In the absence of clear guidance, a recent report from the American Civil Liberties Union suggests, law enforcement agencies are making up the rules as they go along, often obtaining location data from cellphone carriers without a warrant even for routine investigations. Last week, a House subcommittee considered a bill that would address this threat to privacy by requiring a warrant for geolocational surveillance, regardless of the method used.
While the Supreme Court's decision involved surveillance that required a trespass on the target's property, five justices seemed to agree the real issue was the sensitive information collected by continually tracking his car for 28 days. As the U.S. Court of Appeals for the D.C. Circuit observed in the same case, "A person who knows all of another's travels can deduce whether he is a weekly churchgoer, a heavy drinker, a regular at the gym, an unfaithful husband, an outpatient receiving medical treatment, an associate of particular individuals or political groups -- and not just one such fact about a person, but all such facts."
Cellphone tracking can be even more revealing, since people take their phones everywhere, including private indoor locations. Furthermore, carriers retain location records for months or years, creating a trove of personal data that law enforcement agencies can peruse at will if there is no requirement for judicial authorization.
"There have always been facets of American life that have been uniquely safeguarded from the intrusive interference and observation of government," the ACLU's Catherine Crump told the House Judiciary Committee's Subcommittee on Crime, Terrorism and Homeland Security last week. "Geolocation surveillance threatens to make even those aspects of life an open book to government."
Crump was testifying in support of the Geolocational Privacy and Surveillance (GPS) Act, a bill introduced by Rep. Jason Chaffetz, R-Utah, that would require the government to obtain a probable-cause warrant before intercepting or demanding geolocation data, except in emergencies and cases involving foreign intelligence.

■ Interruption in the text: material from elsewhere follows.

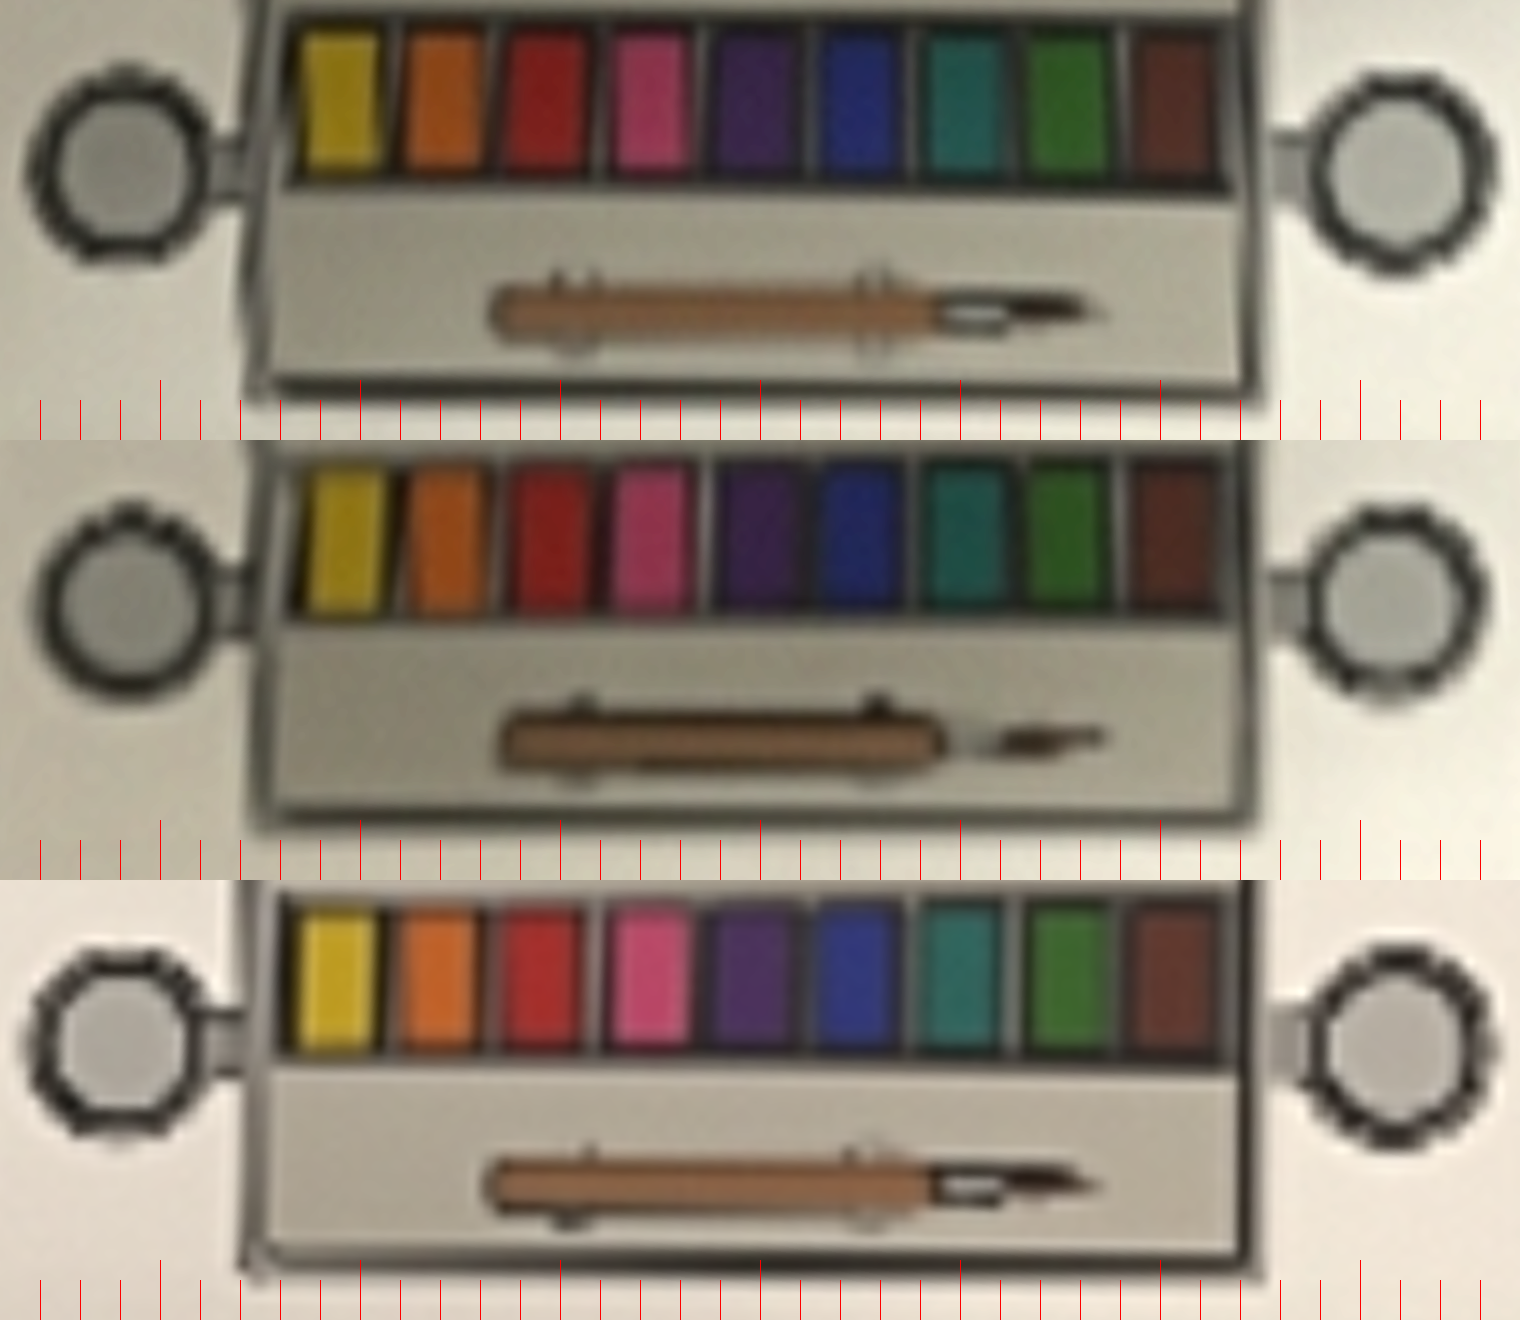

That rule is considerably more protective than the Justice Department's current policy, which is to seek a warrant only for real-time tracking of cellphones using GPS or triangulation (a technique that helps locate a phone within the sector served by the nearest base station).
But, as Crump observed, "this is a meaningless distinction," since investigators can convert live tracking into historical records simply by waiting a minute or two before looking at the data. In any case, the Justice Department's rule bizarrely implies that examining six months of location records is somehow less intrusive than tracking a cellphone in real time for a day.
Furthermore, as University of Pennsylvania computer scientist Matt Blaze noted in his testimony on the GPS Act, the sectors served by each cellphone base station are becoming smaller and smaller as carriers strive to keep up with increasing demands on their networks. That means it may be possible to identify a target's specific location without GPS or triangulation, simply by knowing the closest base station, which is information cellphones automatically collect.
While the federal approach to cellphone tracking makes little sense, the ACLU reported last month that local policies "are in a state of chaos, with different towns following different rules -- or in some cases, having no rules at all."
Examining documents from more than 200 law enforcement agencies, the ACLU found that only a few had a general policy of seeking a warrant for cellphone tracking. Some do warrantless tracking only in life-threatening emergencies, but many do it routinely.
Our privacy deserves more respect. The GPS Act would provide it.